Invasores, que habitavam o local, manuseavam papelões, plásticos, botijões de gás, madeira e álcool, além de dormirem em barracos erguidos sobre o piso. O fosso, que restou do elevador, foi transformado em lixeira para uso geral, verdadeiro depositório de material altamente inflamável.
Apesar de precária e clandestina, a residência era onerada pelo pagamento de aluguel, mensalmente recolhido por pessoa ou grupo que sequer era proprietário. O atrativo da aventura era a localização privilegiada, uma vez que a maioria dos invasores trabalhava no centro da capital.
Prestativos, solidários e solícitos, políticos desfilaram lamentos, referindo-se mais à titularidade do imóvel que a questões de menor importância, como a vida humana e a política habitacional de sempre. Como novidade, prometeram verificar as condições das centenas de imóveis invadidos, na região.
Igualmente prestativos, solidários e solícitos, os mentores e incentivadores da ocupação não puderam comparecer à constatação dos escombros, certamente por deveras emocionados. Sequer recolheram bandeiras ou apagaram pichações.
Pouco sabemos a respeito da celeridade com que tramitaram, na justiça, os pleitos de reintegração de posse do imóvel, e sequer lemos os arrazoados que clamaram por urgência, uma vez que o episódio envolvia centenas de crianças e idosos, em condições sub-humanas. Mesmo deferida, a reintegração seria sucedida por negociações sem prazo.
O desastre, mais um, não constituiu novidade, mas demonstrou que nossas instituições pouco funcionam, e que continua válida a opção exercida desde 1.500, segundo a qual a melhor maneira de enfrentar um problema é ignorá-lo.
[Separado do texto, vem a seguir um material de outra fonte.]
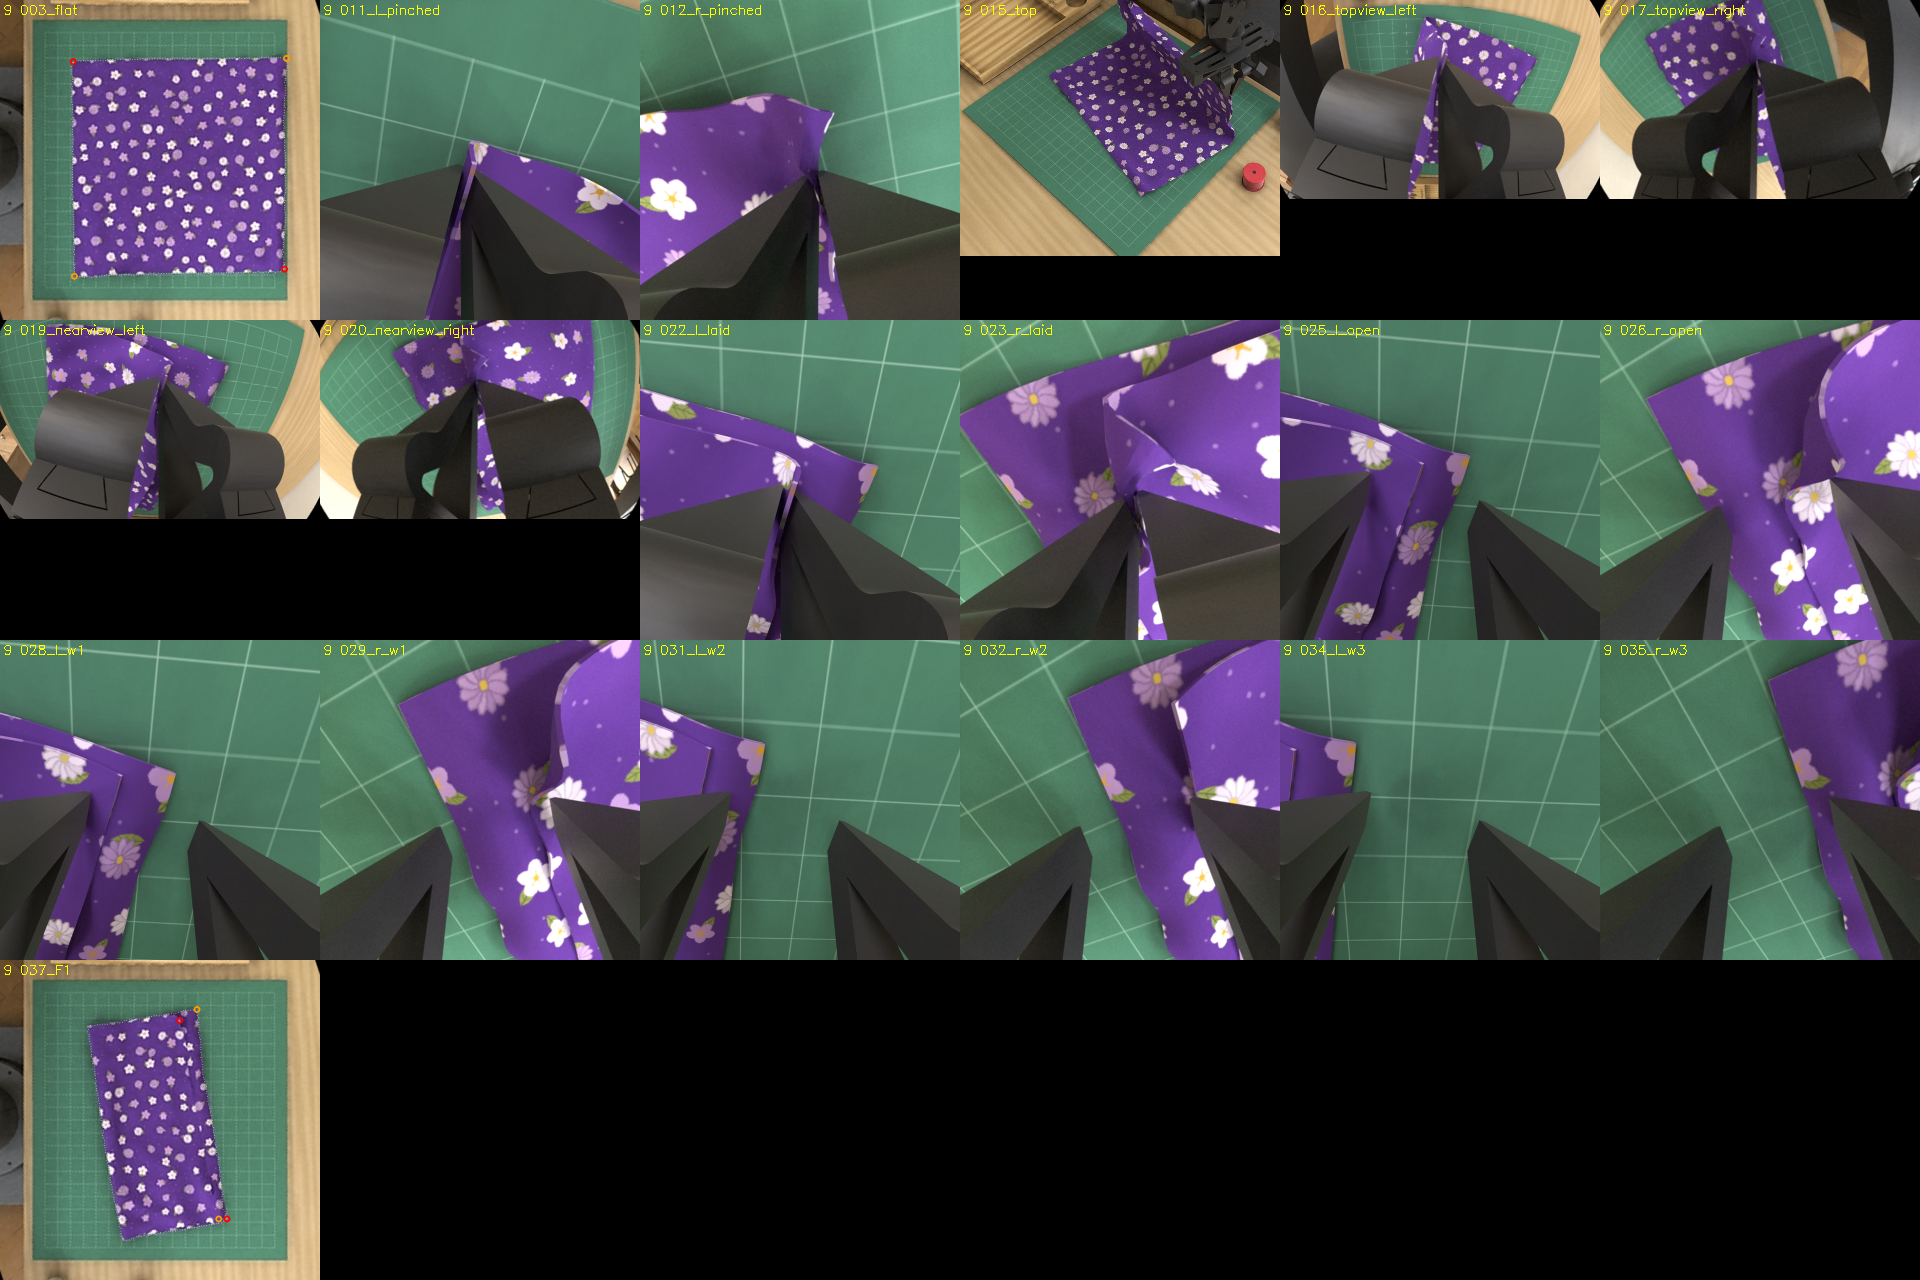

O lado bom da tragédia é que, pelos próximos quinze dias, haverá alguma providência oficial acauteladora.
Em um país onde índios podem instituir pedágios, propriedades podem ser invadidas e vandalizadas, e nunca se sabe a jurisprudência de plantão, um ou outro desastre é normal.
O autor é engenheiro agrônomo e advogado, aposentado.